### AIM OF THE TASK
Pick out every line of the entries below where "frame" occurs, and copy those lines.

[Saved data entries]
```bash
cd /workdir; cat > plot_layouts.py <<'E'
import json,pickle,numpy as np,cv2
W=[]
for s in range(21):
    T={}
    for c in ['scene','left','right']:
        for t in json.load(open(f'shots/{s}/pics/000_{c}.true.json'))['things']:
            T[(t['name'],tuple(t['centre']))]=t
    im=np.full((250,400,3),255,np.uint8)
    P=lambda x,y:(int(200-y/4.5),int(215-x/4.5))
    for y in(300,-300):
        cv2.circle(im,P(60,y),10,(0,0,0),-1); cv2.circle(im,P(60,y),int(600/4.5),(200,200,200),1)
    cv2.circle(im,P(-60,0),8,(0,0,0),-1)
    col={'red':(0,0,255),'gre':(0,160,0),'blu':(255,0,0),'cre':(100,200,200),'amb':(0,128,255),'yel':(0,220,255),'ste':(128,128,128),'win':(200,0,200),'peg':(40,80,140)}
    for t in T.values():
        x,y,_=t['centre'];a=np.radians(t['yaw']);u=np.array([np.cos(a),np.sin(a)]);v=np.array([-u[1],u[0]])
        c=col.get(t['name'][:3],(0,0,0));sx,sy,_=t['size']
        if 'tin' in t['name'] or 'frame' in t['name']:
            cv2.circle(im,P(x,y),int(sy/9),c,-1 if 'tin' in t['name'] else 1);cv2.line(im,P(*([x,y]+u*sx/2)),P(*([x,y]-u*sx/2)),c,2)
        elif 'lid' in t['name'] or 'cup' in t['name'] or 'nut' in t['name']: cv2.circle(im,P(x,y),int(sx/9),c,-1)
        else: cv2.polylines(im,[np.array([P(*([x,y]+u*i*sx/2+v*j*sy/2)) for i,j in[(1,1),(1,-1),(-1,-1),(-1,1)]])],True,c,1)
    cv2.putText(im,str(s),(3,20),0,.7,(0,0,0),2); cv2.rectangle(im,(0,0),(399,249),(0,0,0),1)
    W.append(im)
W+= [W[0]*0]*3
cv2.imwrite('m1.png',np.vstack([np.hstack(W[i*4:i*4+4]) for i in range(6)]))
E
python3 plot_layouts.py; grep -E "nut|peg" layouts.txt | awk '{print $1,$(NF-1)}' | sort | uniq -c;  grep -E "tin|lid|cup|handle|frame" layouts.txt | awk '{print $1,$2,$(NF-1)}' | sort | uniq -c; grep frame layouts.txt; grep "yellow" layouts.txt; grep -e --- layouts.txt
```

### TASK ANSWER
        if 'tin' in t['name'] or 'frame' in t['name']:
python3 plot_layouts.py; grep -E "nut|peg" layouts.txt | awk '{print $1,$(NF-1)}' | sort | uniq -c;  grep -E "tin|lid|cup|handle|frame" layouts.txt | awk '{print $1,$2,$(NF-1)}' | sort | uniq -c; grep frame layouts.txt; grep "yellow" layouts.txt; grep -e --- layouts.txt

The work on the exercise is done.